Anche noi siamo certi dell’ esperienza dell’assessore Cefaratti nel far tornare i conti ma, perché inizi la festa, oltre ai conti vorremmo avere anche qualche riscontro, diciamo così, più concreto. E quindi iniziamo con il Documento di Economia e Finanza, strumento di programmazione della politica economica e di bilancio della Regione, il quale delinea gli obiettivi di crescita, l’andamento dei conti pubblici e le riforme strutturali, fungendo da base per la successiva Legge di Bilancio, redatto a detta degli autori con l’aiuto dell’intelligenza artificiale. Un lavoro obiettivamente ben confezionato, uno storytellyng da campagna elettorale, tutta narrazione, peccato che le notizie richieste all’IA si riferissero ad altre regioni: povero presidente Di Pardo, curatore del documento, si sentiva lontano un miglio il tanfo delle balle, peraltro non comunicate al collega del Bilancio il quale, pur impegnandosi strenuamente come un soldato ucraino, è stato costretto a lavorare unicamente per ridurre la spesa: dei sogni del presidente Di Pardo neanche l’ombra nella legge di Bilancio. Tutti sappiamo, compreso l’ assessore Cefaratti, quali siano i problemi che affliggono la nostra Regione da un quarto di secolo: lo spopolamento, la viabilità, l’ agricoltura e la pesca, la gestione idrica, il declino industriale, l’energia a costi accessibili, la sanità, il lavoro, le opere pubbliche, la frana di Petacciato.
Prima di entrare nel merito di queste questioni è indispensabile parlare del metodo usato da lor signori: la filiera istituzionale anche a costo di mortificare l’identità territoriale e l’ autonomia regionale tanto cara alle Destre. Anche Iorio, nei suoi anni di “gloria”, si affidava a questo modello politico ma il suo riferimento era Berlusconi. Questi di oggi si affidano al vicepresidente della commissione Bilancio, senatore Morfeo, che quando non dorme, combina pasticci a causa dei quali i 90 milioni di euro destinati alla Sanità, se prima del suo interessamento risultavano solo improbabili, oggi che si è svegliato, c’è la quasi certezza che a fronte di quel finanziamento si scelga la soppressione di due reparti negli ospedali di Termoli e Isernia, che obbliga in tal modo le donne dell’isernino e dell’altissimo Molise a recarsi a Cassino per partorire e gli infartuati del basso Molise all’ospedale di Vasto se ci arrivano vivi: altro che filiera amica, qui si tratta di rimediare schiaffoni per il Governatore e calci in culo per il sindaco Castrataro che, indomito, continua a dormire in tenda per protesta.
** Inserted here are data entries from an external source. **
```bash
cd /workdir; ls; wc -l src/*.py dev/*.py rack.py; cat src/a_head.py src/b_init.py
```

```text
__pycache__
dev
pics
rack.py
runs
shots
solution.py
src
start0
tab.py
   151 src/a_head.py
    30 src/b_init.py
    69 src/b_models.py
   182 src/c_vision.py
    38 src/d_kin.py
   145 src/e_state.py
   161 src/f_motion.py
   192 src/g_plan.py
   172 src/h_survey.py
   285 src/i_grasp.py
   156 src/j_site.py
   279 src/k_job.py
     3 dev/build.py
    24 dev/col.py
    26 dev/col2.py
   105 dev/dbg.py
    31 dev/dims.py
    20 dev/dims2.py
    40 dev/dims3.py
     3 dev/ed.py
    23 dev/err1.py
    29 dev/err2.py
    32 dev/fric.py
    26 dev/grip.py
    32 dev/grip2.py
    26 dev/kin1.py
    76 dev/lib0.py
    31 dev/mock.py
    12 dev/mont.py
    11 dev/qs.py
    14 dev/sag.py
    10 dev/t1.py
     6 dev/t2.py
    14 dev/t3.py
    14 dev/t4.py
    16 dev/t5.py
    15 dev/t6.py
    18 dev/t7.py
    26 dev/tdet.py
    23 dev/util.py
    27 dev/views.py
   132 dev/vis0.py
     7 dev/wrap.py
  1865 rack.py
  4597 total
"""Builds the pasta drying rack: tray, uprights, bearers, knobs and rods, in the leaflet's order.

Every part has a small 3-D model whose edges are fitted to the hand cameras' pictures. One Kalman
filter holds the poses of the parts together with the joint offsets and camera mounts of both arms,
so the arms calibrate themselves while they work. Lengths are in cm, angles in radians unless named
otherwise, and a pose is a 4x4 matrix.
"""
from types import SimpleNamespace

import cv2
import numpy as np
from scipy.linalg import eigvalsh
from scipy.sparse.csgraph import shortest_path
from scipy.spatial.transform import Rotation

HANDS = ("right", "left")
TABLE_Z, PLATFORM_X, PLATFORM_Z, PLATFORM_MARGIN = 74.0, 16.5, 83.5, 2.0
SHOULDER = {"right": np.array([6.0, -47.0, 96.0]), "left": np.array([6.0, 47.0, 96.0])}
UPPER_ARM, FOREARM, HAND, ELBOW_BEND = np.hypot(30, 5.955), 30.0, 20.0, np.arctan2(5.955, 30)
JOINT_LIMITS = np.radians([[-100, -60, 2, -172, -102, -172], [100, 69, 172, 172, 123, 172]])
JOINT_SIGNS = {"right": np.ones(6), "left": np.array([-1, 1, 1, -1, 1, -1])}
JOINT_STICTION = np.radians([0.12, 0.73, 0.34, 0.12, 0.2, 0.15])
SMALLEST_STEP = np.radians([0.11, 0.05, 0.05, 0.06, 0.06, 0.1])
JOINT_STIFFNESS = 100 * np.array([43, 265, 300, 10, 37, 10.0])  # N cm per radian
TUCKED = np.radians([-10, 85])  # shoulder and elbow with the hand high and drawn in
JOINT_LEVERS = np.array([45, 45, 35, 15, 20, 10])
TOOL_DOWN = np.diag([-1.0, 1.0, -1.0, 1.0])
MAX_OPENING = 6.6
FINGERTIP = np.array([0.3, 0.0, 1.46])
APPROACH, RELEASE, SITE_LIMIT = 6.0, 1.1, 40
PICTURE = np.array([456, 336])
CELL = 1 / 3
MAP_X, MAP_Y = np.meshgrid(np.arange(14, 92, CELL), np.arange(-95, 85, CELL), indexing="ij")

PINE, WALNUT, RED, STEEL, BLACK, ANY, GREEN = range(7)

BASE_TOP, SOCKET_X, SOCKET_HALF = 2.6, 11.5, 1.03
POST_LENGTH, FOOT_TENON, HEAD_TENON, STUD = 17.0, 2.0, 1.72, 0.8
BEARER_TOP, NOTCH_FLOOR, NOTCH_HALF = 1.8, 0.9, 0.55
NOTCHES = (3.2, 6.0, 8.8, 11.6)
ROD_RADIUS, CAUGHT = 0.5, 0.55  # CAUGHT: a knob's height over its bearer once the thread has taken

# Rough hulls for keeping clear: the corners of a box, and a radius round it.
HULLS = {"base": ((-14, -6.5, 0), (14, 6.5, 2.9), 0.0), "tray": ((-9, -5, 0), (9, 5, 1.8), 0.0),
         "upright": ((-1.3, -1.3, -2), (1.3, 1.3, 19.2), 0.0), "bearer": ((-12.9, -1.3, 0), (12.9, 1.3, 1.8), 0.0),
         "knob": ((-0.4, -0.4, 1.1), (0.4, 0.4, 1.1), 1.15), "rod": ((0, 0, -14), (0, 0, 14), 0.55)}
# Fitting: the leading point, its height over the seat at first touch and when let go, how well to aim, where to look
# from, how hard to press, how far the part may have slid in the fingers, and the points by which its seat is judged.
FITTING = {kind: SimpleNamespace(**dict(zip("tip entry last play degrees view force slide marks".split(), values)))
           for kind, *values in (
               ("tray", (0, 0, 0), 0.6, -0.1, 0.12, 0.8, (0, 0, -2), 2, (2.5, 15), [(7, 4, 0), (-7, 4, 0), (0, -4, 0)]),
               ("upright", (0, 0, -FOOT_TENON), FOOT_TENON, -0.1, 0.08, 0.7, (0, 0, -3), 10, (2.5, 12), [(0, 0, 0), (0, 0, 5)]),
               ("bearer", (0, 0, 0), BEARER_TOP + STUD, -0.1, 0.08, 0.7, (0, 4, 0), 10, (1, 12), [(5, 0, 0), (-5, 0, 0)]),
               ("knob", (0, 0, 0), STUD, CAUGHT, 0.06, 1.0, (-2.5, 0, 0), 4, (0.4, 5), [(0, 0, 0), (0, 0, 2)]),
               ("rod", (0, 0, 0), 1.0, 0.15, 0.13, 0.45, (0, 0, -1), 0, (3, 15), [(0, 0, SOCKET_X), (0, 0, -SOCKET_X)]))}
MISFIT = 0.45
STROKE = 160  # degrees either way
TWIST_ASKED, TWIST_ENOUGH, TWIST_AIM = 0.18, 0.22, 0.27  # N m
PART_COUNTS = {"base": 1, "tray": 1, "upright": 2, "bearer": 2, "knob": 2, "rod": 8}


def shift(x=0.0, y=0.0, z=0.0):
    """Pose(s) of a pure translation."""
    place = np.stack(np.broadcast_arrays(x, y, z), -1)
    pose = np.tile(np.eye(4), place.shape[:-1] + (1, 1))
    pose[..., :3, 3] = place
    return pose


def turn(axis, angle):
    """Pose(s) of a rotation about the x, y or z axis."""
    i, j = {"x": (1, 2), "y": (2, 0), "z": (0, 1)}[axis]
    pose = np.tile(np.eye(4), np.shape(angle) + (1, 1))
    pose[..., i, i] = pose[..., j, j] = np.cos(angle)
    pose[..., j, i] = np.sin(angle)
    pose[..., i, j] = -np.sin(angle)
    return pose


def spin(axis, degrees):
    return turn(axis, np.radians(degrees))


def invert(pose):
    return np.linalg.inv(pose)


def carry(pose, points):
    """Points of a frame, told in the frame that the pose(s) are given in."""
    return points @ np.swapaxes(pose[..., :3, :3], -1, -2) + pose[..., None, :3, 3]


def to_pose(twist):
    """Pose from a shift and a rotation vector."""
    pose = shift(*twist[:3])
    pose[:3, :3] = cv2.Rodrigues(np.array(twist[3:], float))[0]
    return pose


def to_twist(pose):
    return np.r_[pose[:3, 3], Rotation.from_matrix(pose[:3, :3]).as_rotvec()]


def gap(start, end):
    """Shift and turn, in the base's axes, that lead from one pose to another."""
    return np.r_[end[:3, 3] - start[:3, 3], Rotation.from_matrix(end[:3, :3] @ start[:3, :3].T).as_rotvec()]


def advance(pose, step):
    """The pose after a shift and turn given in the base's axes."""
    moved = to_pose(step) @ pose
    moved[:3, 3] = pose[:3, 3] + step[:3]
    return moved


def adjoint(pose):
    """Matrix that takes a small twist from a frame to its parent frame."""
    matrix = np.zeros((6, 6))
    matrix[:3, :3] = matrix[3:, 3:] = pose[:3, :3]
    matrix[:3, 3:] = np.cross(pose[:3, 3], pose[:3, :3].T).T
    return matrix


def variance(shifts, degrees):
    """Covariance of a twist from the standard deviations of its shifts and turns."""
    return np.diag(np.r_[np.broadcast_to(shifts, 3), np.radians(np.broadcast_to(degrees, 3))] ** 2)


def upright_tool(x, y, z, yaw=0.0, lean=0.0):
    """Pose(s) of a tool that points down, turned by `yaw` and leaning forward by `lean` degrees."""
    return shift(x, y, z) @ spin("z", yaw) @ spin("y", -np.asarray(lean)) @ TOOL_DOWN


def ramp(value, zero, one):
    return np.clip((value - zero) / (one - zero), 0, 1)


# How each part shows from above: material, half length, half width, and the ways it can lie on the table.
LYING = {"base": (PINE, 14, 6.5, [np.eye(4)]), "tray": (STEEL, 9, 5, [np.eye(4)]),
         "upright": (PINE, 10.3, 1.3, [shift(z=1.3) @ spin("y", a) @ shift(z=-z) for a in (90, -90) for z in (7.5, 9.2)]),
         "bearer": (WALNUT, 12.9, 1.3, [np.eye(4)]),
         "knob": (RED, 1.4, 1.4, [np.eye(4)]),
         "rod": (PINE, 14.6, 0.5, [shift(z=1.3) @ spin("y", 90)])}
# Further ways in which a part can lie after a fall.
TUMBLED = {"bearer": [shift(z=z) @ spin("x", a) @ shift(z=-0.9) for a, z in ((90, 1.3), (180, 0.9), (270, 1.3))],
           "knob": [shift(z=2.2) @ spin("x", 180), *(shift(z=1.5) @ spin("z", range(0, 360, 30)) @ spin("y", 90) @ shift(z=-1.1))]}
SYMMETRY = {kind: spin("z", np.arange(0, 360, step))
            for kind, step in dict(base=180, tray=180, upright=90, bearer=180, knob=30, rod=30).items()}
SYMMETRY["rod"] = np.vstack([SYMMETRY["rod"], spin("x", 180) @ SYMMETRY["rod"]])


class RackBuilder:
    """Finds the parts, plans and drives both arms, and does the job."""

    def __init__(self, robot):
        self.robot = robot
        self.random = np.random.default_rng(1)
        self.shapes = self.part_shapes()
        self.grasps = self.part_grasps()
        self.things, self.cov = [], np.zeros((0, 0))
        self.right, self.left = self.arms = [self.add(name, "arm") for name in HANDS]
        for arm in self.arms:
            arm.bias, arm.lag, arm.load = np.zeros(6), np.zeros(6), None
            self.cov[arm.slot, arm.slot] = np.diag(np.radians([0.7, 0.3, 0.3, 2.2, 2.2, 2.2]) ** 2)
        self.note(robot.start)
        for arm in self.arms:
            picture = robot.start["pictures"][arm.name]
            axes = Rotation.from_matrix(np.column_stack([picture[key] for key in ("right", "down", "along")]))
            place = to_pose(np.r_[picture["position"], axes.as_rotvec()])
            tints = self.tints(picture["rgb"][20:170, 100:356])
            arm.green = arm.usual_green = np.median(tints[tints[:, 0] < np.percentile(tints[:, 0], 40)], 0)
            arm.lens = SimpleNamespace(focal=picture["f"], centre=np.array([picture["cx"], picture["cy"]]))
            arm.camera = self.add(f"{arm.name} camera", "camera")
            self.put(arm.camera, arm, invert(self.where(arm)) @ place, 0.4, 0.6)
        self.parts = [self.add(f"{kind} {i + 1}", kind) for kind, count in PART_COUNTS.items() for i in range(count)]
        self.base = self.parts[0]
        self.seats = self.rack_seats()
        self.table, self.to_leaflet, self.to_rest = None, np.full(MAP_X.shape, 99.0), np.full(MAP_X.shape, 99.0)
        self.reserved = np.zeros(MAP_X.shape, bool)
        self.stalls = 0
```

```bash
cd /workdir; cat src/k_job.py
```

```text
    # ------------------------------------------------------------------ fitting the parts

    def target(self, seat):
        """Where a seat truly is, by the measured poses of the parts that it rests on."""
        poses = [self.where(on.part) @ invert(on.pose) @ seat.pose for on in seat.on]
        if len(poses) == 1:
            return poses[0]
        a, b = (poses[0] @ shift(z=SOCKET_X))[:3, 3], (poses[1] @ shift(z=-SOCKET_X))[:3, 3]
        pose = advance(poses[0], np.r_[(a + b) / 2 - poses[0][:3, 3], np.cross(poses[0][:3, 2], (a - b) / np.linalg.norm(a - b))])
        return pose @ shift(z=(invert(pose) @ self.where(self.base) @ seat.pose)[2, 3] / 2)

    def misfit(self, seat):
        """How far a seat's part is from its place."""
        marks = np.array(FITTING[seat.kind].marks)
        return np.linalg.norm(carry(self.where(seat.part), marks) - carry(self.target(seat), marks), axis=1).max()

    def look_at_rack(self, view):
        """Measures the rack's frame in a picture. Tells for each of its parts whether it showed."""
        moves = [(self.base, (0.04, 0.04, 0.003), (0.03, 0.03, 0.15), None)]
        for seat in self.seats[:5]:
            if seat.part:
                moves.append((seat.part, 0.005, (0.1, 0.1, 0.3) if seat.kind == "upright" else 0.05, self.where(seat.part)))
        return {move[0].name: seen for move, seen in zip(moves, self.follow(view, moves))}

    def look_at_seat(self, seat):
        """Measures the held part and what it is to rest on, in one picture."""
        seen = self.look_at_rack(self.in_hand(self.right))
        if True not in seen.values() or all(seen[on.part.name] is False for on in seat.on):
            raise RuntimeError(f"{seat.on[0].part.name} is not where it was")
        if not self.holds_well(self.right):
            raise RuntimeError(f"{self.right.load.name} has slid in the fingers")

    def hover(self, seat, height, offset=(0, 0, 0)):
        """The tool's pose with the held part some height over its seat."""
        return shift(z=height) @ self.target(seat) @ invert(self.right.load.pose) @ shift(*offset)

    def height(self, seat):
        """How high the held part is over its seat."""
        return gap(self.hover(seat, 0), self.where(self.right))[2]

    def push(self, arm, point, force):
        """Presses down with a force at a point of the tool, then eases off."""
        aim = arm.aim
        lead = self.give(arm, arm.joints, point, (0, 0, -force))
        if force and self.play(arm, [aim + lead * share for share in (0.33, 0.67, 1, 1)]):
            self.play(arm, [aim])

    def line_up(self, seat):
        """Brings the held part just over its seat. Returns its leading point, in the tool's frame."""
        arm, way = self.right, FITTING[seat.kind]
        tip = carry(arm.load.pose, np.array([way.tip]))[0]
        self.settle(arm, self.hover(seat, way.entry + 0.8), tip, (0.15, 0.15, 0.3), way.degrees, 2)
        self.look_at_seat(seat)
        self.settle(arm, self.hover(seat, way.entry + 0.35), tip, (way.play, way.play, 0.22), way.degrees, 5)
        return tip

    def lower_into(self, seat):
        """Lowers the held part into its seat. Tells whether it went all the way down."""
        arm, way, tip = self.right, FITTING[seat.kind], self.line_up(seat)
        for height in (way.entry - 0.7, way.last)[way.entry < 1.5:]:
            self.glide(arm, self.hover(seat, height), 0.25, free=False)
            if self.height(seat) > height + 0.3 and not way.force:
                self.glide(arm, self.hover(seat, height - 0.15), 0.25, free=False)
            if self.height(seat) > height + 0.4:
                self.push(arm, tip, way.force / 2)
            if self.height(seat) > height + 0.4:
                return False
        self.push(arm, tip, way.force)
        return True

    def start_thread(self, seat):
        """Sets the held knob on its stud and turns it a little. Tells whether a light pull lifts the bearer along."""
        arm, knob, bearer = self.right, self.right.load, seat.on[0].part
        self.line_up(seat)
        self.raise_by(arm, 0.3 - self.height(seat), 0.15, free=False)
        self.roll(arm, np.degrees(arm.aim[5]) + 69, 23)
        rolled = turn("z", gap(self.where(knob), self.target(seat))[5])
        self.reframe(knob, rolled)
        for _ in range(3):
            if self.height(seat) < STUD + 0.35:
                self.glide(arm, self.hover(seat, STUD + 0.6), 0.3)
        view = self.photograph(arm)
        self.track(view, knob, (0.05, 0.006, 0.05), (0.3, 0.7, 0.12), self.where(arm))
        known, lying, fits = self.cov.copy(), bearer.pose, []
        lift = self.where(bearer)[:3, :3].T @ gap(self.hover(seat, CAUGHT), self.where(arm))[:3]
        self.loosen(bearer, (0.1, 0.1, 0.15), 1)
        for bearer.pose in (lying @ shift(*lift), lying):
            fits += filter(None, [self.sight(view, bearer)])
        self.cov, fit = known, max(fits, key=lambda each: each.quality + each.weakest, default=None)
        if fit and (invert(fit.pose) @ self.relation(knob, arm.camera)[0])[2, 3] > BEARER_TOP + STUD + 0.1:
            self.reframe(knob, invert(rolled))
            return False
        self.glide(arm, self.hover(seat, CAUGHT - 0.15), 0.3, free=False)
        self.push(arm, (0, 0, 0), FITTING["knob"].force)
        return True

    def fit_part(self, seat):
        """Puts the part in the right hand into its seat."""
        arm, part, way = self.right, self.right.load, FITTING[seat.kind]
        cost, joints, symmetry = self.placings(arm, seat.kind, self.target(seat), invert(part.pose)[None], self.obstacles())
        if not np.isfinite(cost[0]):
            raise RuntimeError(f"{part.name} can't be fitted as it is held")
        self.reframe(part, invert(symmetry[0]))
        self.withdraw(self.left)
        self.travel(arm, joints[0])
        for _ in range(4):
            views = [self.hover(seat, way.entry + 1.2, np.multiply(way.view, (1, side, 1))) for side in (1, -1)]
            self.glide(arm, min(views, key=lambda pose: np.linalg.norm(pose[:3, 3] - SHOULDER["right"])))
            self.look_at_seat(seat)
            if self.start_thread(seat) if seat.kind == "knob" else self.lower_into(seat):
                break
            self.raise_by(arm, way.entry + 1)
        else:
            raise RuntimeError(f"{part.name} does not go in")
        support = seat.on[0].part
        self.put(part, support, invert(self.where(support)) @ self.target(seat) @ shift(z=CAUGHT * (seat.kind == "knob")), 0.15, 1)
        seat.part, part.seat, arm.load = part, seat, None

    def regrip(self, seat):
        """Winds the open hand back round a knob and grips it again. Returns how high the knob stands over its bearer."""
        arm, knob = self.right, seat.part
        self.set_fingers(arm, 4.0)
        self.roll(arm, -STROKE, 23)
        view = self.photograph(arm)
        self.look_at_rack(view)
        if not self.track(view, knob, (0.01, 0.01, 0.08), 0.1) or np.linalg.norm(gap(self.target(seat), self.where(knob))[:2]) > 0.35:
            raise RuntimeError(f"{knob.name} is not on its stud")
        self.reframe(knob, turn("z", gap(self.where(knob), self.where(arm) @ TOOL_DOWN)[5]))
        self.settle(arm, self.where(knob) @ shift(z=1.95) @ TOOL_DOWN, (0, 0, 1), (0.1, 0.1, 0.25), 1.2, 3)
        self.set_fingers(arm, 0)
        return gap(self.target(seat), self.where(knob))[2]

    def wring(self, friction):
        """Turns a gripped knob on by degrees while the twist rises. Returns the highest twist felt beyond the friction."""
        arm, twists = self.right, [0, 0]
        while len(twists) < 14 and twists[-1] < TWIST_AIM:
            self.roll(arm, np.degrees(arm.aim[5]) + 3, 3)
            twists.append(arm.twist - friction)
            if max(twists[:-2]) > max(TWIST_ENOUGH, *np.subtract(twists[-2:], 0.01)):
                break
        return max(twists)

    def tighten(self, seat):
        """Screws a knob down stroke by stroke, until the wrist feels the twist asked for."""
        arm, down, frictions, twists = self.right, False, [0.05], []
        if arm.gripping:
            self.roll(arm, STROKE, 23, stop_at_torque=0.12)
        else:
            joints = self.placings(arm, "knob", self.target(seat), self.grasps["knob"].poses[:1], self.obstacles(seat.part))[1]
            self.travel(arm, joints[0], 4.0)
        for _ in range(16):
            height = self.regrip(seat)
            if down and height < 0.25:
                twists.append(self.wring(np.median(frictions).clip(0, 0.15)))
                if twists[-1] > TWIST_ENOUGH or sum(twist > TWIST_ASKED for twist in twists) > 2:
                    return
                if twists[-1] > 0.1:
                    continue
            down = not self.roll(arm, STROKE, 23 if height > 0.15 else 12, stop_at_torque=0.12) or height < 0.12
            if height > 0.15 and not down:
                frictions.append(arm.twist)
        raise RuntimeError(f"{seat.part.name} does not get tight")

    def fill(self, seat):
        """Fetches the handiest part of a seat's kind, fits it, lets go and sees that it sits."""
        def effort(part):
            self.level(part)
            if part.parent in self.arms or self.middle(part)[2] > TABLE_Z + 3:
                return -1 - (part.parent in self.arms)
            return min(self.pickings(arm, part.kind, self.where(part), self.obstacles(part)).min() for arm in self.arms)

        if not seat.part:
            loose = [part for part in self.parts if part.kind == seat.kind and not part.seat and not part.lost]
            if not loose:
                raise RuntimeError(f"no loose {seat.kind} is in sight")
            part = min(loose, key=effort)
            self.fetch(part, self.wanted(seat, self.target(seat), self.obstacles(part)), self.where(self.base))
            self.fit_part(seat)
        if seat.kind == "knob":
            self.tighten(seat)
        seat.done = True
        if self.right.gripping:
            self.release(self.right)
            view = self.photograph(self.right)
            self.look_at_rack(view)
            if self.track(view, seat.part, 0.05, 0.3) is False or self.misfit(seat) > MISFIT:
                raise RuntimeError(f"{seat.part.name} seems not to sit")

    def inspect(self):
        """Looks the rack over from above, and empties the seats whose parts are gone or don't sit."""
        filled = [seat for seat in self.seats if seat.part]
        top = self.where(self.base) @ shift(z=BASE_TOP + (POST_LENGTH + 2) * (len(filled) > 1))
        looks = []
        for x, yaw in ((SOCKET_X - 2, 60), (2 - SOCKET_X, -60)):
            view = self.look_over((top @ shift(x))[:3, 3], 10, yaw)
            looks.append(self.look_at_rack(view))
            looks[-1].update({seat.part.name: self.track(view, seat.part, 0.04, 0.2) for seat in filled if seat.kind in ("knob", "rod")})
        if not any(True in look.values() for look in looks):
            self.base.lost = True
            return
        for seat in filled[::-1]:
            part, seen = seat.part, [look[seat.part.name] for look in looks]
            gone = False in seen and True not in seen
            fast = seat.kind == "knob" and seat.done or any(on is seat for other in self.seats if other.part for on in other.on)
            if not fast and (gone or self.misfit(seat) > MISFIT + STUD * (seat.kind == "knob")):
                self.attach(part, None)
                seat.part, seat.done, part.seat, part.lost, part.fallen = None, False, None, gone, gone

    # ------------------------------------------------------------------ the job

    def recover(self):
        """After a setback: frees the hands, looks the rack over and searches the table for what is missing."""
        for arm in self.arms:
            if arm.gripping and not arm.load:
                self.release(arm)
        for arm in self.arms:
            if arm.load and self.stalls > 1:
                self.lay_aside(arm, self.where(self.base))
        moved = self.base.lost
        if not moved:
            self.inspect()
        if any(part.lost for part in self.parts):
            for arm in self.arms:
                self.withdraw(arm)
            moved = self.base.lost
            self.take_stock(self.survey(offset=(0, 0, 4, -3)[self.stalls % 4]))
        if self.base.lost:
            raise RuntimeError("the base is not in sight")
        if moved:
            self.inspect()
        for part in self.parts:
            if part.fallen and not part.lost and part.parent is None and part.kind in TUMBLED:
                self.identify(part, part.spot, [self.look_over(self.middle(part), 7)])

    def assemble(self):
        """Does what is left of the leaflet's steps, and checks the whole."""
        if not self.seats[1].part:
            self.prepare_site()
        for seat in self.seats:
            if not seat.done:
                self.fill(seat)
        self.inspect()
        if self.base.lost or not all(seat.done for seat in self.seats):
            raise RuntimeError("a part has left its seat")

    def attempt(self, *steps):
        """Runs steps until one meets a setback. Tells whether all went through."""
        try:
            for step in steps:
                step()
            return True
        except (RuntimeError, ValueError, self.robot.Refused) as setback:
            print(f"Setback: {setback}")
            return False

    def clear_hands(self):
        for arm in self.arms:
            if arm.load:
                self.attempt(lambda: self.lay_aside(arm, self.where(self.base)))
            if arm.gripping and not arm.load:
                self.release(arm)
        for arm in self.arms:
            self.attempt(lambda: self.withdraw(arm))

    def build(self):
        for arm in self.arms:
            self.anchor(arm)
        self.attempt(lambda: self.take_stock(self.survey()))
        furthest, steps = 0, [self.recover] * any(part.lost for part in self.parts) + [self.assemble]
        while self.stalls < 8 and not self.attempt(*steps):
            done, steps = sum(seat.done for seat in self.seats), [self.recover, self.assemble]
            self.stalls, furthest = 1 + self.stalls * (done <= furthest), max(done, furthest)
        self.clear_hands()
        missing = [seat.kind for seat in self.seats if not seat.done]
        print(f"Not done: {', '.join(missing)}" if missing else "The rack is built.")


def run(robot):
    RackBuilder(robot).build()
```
E veniamo al merito: ma veramente vogliono affrontare il tema dello spopolamento (un saldo passivo di 1.500 persone ogni anno) con le castronerie scritte nel DEF dal presidente Di Pardo e con la messa a terra del Piano Strategico Nazionale delle Aree Interne? Pare che il ministro Foti, titolare di questo dossier, dopo averlo illustrato nella cabina di regia, (un espediente per evitare il Parlamento), senza tuttavia averlo letto, abbia perso il dono della parola e non se ne ha più traccia né del Piano e neanche del ministro.
L’ultima strada finanziata dal Governo, la SS 647, Bifernina, risale agli anni Settanta e nonostante i fondi del PNRR e la filiera amica, pare non ci sia trippa per gatti, anche se il ministro Salvini, a chiacchiere, aveva promesso di occuparsene. Per quanto riguarda l’ agricoltura, checché se ne dica nella Coldiretti, il loro ministro, anche lui amico di filiera non sa né dove sia il Molise ma neanche cosa sia l’agricoltura. Nell’ ultima campagna elettorale per le regionali questa rivista invitò i candidati presidenti a esprimere le loro posizioni su tre argomenti sensibili, l’acqua alla Puglia, la Gigafactory e il parco eolico al largo della costa termolese. In quella occasione, l’allora sindaco di Termoli, Francesco Roberti, invitò anche gli altri candidati a sottoscrivere il documento conclusivo che custodiamo in redazione. Sapete tutti come si è conclusa questa vicenda: il tubone porterà acqua alla Puglia senza ma e senza se, la Gigafactory si realizzerà in Spagna e il parco eolico forse lo realizzeranno a Vasto, dove il vento spira dalla parte giusta.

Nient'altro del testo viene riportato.